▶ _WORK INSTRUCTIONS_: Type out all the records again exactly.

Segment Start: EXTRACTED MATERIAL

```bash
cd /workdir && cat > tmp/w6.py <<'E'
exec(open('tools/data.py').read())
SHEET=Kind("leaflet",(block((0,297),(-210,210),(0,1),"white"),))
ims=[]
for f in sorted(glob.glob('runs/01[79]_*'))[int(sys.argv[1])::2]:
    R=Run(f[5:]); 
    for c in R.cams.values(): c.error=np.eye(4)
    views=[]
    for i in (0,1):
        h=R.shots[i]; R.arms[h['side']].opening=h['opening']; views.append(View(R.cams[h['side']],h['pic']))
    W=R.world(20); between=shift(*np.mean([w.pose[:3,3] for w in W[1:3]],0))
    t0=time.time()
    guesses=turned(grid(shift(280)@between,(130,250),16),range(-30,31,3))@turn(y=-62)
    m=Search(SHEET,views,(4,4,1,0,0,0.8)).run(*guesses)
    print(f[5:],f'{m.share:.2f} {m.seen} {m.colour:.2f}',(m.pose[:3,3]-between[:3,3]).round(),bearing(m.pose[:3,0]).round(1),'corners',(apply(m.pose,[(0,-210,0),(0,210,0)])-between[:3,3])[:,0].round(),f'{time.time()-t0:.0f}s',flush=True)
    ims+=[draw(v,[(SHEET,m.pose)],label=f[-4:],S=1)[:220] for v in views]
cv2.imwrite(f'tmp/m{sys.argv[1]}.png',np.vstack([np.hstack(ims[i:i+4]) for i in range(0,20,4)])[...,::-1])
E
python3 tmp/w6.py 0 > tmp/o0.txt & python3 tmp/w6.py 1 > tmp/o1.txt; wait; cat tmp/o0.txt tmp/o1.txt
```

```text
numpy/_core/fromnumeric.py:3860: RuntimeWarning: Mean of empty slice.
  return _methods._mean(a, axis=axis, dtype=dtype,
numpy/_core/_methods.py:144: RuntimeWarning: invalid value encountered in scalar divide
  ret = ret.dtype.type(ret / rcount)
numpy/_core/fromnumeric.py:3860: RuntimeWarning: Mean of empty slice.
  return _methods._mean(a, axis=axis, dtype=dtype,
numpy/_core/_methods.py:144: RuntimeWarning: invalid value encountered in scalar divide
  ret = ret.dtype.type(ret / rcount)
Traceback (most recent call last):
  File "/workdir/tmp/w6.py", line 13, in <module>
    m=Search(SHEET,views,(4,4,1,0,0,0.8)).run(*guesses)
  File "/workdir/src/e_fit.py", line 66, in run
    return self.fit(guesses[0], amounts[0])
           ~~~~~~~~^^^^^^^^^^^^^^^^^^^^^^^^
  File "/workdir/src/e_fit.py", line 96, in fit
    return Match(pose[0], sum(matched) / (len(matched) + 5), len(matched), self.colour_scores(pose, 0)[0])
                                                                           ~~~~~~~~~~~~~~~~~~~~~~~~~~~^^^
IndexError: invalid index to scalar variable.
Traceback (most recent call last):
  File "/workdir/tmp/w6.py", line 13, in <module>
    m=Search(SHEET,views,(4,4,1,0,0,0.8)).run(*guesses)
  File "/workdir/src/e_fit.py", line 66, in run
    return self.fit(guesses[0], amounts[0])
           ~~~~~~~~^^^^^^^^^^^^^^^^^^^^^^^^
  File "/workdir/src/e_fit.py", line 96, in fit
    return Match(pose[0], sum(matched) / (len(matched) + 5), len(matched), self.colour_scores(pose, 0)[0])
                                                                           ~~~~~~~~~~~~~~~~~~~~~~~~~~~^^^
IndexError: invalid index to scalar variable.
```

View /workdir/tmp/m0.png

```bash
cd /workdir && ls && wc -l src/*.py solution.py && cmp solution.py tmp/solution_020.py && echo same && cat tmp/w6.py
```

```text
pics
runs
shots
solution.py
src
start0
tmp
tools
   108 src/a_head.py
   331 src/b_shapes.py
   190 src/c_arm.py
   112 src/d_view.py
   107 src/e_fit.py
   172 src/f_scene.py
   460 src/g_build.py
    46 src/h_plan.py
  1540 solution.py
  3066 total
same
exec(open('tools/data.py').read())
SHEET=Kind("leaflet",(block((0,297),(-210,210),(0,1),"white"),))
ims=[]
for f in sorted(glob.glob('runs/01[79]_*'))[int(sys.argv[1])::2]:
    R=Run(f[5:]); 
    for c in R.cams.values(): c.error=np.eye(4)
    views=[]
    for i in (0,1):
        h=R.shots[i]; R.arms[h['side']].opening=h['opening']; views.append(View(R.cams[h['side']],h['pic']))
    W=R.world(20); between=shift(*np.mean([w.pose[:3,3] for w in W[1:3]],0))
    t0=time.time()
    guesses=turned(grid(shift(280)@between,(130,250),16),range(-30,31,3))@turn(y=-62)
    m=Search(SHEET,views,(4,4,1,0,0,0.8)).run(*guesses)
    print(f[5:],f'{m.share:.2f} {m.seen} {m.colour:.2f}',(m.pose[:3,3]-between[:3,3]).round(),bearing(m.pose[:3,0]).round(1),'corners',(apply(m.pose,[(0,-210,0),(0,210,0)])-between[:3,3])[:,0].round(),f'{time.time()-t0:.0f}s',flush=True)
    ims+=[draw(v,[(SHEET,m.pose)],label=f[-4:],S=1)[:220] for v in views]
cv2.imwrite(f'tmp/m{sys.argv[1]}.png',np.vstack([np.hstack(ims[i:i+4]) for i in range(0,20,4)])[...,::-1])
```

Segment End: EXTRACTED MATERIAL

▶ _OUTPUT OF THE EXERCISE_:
```bash
cd /workdir && cat > tmp/w6.py <<'E'
exec(open('tools/data.py').read())
SHEET=Kind("leaflet",(block((0,297),(-210,210),(0,1),"white"),))
ims=[]
for f in sorted(glob.glob('runs/01[79]_*'))[int(sys.argv[1])::2]:
    R=Run(f[5:]); 
    for c in R.cams.values(): c.error=np.eye(4)
    views=[]
    for i in (0,1):
        h=R.shots[i]; R.arms[h['side']].opening=h['opening']; views.append(View(R.cams[h['side']],h['pic']))
    W=R.world(20); between=shift(*np.mean([w.pose[:3,3] for w in W[1:3]],0))
    t0=time.time()
    guesses=turned(grid(shift(280)@between,(130,250),16),range(-30,31,3))@turn(y=-62)
    m=Search(SHEET,views,(4,4,1,0,0,0.8)).run(*guesses)
    print(f[5:],f'{m.share:.2f} {m.seen} {m.colour:.2f}',(m.pose[:3,3]-between[:3,3]).round(),bearing(m.pose[:3,0]).round(1),'corners',(apply(m.pose,[(0,-210,0),(0,210,0)])-between[:3,3])[:,0].round(),f'{time.time()-t0:.0f}s',flush=True)
    ims+=[draw(v,[(SHEET,m.pose)],label=f[-4:],S=1)[:220] for v in views]
cv2.imwrite(f'tmp/m{sys.argv[1]}.png',np.vstack([np.hstack(ims[i:i+4]) for i in range(0,20,4)])[...,::-1])
E
python3 tmp/w6.py 0 > tmp/o0.txt & python3 tmp/w6.py 1 > tmp/o1.txt; wait; cat tmp/o0.txt tmp/o1.txt
```

```text
numpy/_core/fromnumeric.py:3860: RuntimeWarning: Mean of empty slice.
  return _methods._mean(a, axis=axis, dtype=dtype,
numpy/_core/_methods.py:144: RuntimeWarning: invalid value encountered in scalar divide
  ret = ret.dtype.type(ret / rcount)
numpy/_core/fromnumeric.py:3860: RuntimeWarning: Mean of empty slice.
  return _methods._mean(a, axis=axis, dtype=dtype,
numpy/_core/_methods.py:144: RuntimeWarning: invalid value encountered in scalar divide
  ret = ret.dtype.type(ret / rcount)
Traceback (most recent call last):
  File "/workdir/tmp/w6.py", line 13, in <module>
    m=Search(SHEET,views,(4,4,1,0,0,0.8)).run(*guesses)
  File "/workdir/src/e_fit.py", line 66, in run
    return self.fit(guesses[0], amounts[0])
           ~~~~~~~~^^^^^^^^^^^^^^^^^^^^^^^^
  File "/workdir/src/e_fit.py", line 96, in fit
    return Match(pose[0], sum(matched) / (len(matched) + 5), len(matched), self.colour_scores(pose, 0)[0])
                                                                           ~~~~~~~~~~~~~~~~~~~~~~~~~~~^^^
IndexError: invalid index to scalar variable.
Traceback (most recent call last):
  File "/workdir/tmp/w6.py", line 13, in <module>
    m=Search(SHEET,views,(4,4,1,0,0,0.8)).run(*guesses)
  File "/workdir/src/e_fit.py", line 66, in run
    return self.fit(guesses[0], amounts[0])
           ~~~~~~~~^^^^^^^^^^^^^^^^^^^^^^^^
  File "/workdir/src/e_fit.py", line 96, in fit
    return Match(pose[0], sum(matched) / (len(matched) + 5), len(matched), self.colour_scores(pose, 0)[0])
                                                                           ~~~~~~~~~~~~~~~~~~~~~~~~~~~^^^
IndexError: invalid index to scalar variable.
```

View /workdir/tmp/m0.png

```bash
cd /workdir && ls && wc -l src/*.py solution.py && cmp solution.py tmp/solution_020.py && echo same && cat tmp/w6.py
```

```text
pics
runs
shots
solution.py
src
start0
tmp
tools
   108 src/a_head.py
   331 src/b_shapes.py
   190 src/c_arm.py
   112 src/d_view.py
   107 src/e_fit.py
   172 src/f_scene.py
   460 src/g_build.py
    46 src/h_plan.py
  1540 solution.py
  3066 total
same
exec(open('tools/data.py').read())
SHEET=Kind("leaflet",(block((0,297),(-210,210),(0,1),"white"),))
ims=[]
for f in sorted(glob.glob('runs/01[79]_*'))[int(sys.argv[1])::2]:
    R=Run(f[5:]); 
    for c in R.cams.values(): c.error=np.eye(4)
    views=[]
    for i in (0,1):
        h=R.shots[i]; R.arms[h['side']].opening=h['opening']; views.append(View(R.cams[h['side']],h['pic']))
    W=R.world(20); between=shift(*np.mean([w.pose[:3,3] for w in W[1:3]],0))
    t0=time.time()
    guesses=turned(grid(shift(280)@between,(130,250),16),range(-30,31,3))@turn(y=-62)
    m=Search(SHEET,views,(4,4,1,0,0,0.8)).run(*guesses)
    print(f[5:],f'{m.share:.2f} {m.seen} {m.colour:.2f}',(m.pose[:3,3]-between[:3,3]).round(),bearing(m.pose[:3,0]).round(1),'corners',(apply(m.pose,[(0,-210,0),(0,210,0)])-between[:3,3])[:,0].round(),f'{time.time()-t0:.0f}s',flush=True)
    ims+=[draw(v,[(SHEET,m.pose)],label=f[-4:],S=1)[:220] for v in views]
cv2.imwrite(f'tmp/m{sys.argv[1]}.png',np.vstack([np.hstack(ims[i:i+4]) for i in range(0,20,4)])[...,::-1])
```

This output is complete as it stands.